Tras las dificultades que ha presentado el funcionamiento de los cajeros automáticos en el país, la Superintendencia de Bancos e Instituciones Financieras (SBIF) puso en consulta una nueva normativa, que define un indicador de disponibilidad del servicio de la red con el objetivo de fijarle un estándar mínimo.

De acuerdo a la norma, "debido a la importancia que este medio ha ido adquiriendo para los clientes bancarios y las dificultades observadas para asegurar una calidad de servicio adecuada y constante, se hace necesario dictar normas que establezcan algunas condiciones mínimas para el funcionamiento de los cajeros automáticos, especialmente en lo que se refiere a los tiempos de disponibilidad para efectuar giros de dinero".

Revisa las principales modificaciones -que afectan al Capítulo 1-7 de la Recopilación Actualizada de Normas (RAN) de la Sbif sobre Transferencia Electrónica de Información y Fondos-, que permanecerán en consulta pública hasta el viernes 26 de diciembre.


Nuevas definiciones

Período de funcionamiento predefinido: Corresponde al lapso dentro del cual cada cajero automático tendrá la capacidad de dispensar dinero de manera continua e ininterrumpida.

Indicador de disponibilidad de servicio o Uptime: Se refiere al tiempo, respecto de un período de funcionamiento predefinido, en que los cajeros automáticos estuvieron habilitados.

Indicador de indisponibilidad de servicio o Downtime: Período de tiempo dentro del lapso de funcionamiento predefinido, en que los cajeros automáticos no se encontraban habilitados.

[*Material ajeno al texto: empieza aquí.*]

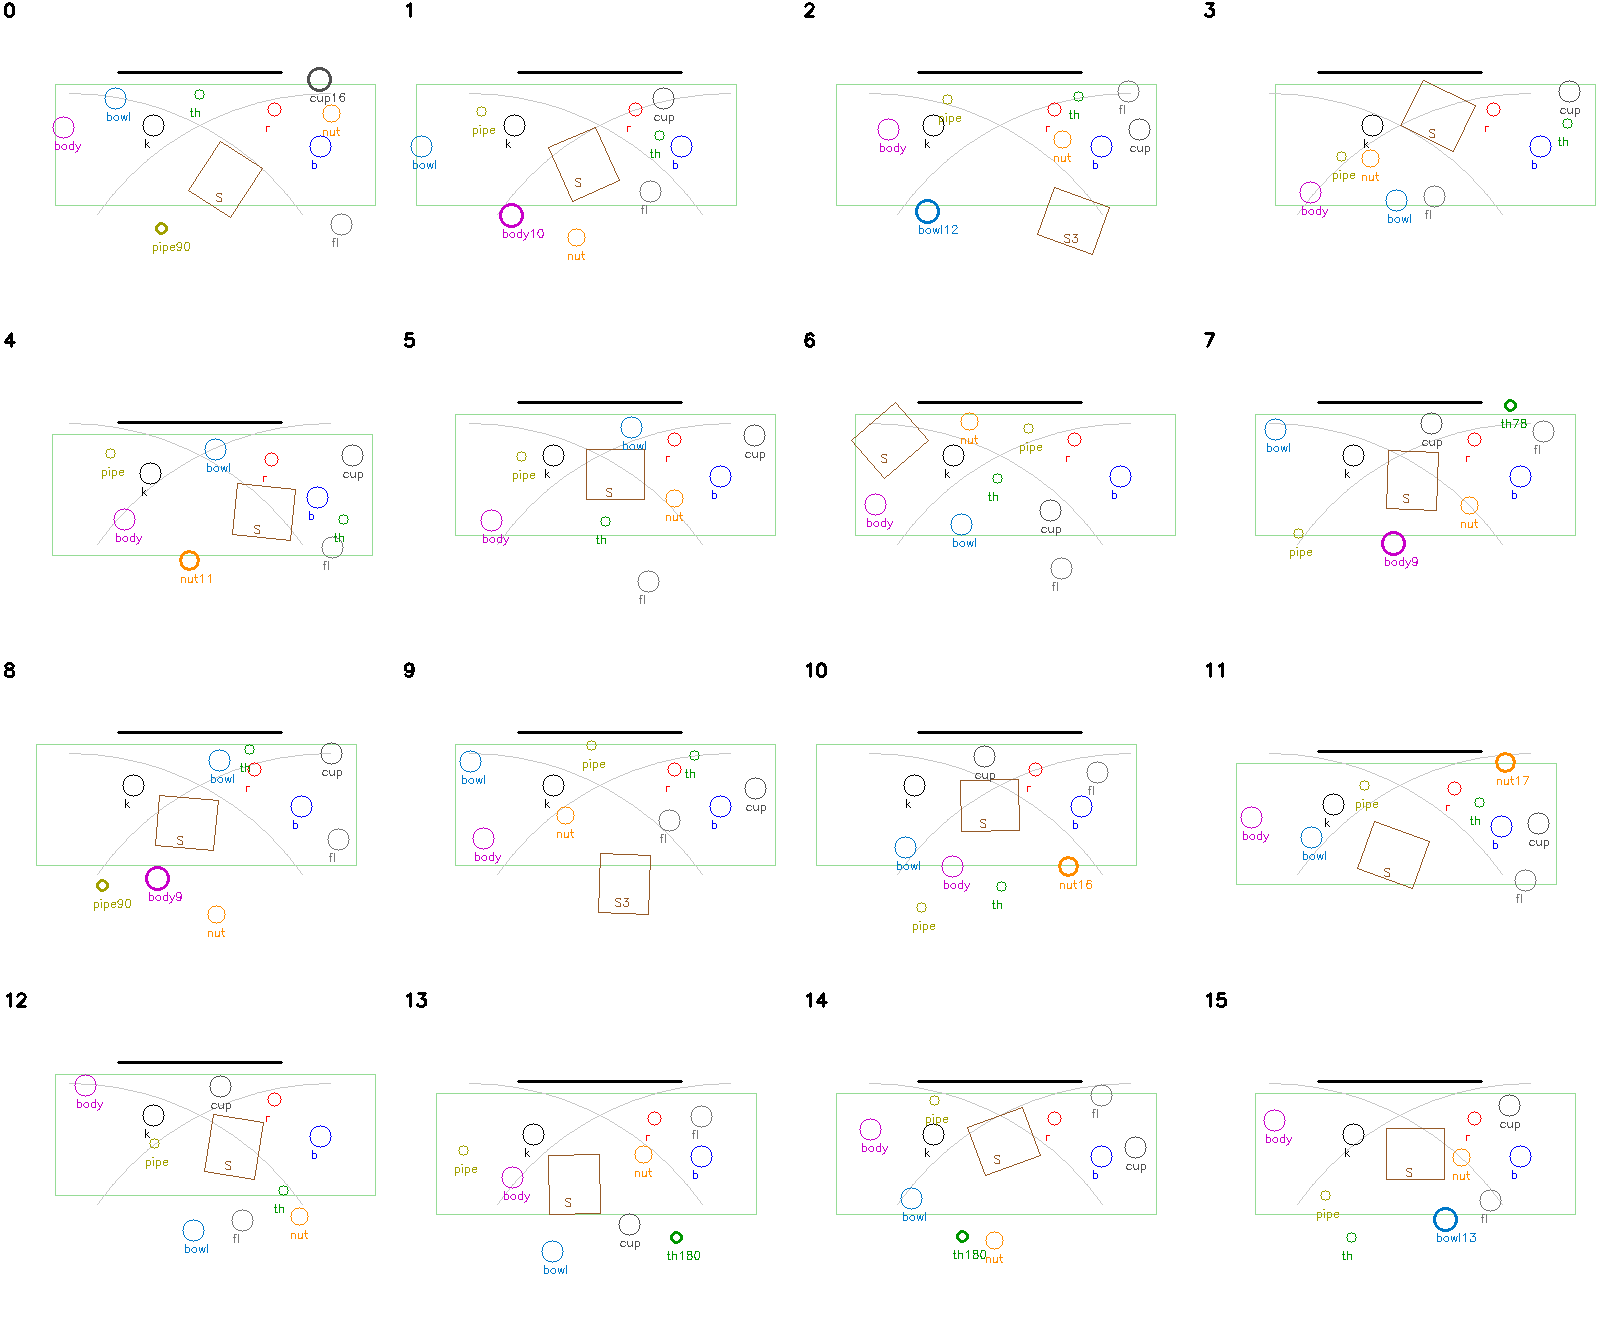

Disponibilidad de servicio

La norma fija que la disponibilidad promedio de servicio mensual de los cajeros automáticos no podrá ser inferior a 95%. Por lo tanto, el Downtime de la red de cajeros automáticos de cada entidad deberá mantenerse dentro de un rango no superior al 5%. Sin embargo, cada entidad puede establecer un límite de Downtime inferior.


Requisitos de gestión

Además, los bancos también deberán incorporar en sus políticas de gestión de riesgo las siguientes medidas:

Sistemas de monitoreo: Las entidades deben disponer de sistemas de monitoreo que permitan detectar, de manera continua, las fallas y causas que impidan el normal funcionamiento de los cajeros automáticos. Estos deberán mantenerse activos durante la totalidad del período de funcionamiento predefinido.

Informes de gestión: Los bancos deben contar con informes de gestión que permitan una oportuna identificación de las fallas y causas que afectan el funcionamiento de su red de cajeros, así como la naturaleza, frecuencia y origen de las mismas.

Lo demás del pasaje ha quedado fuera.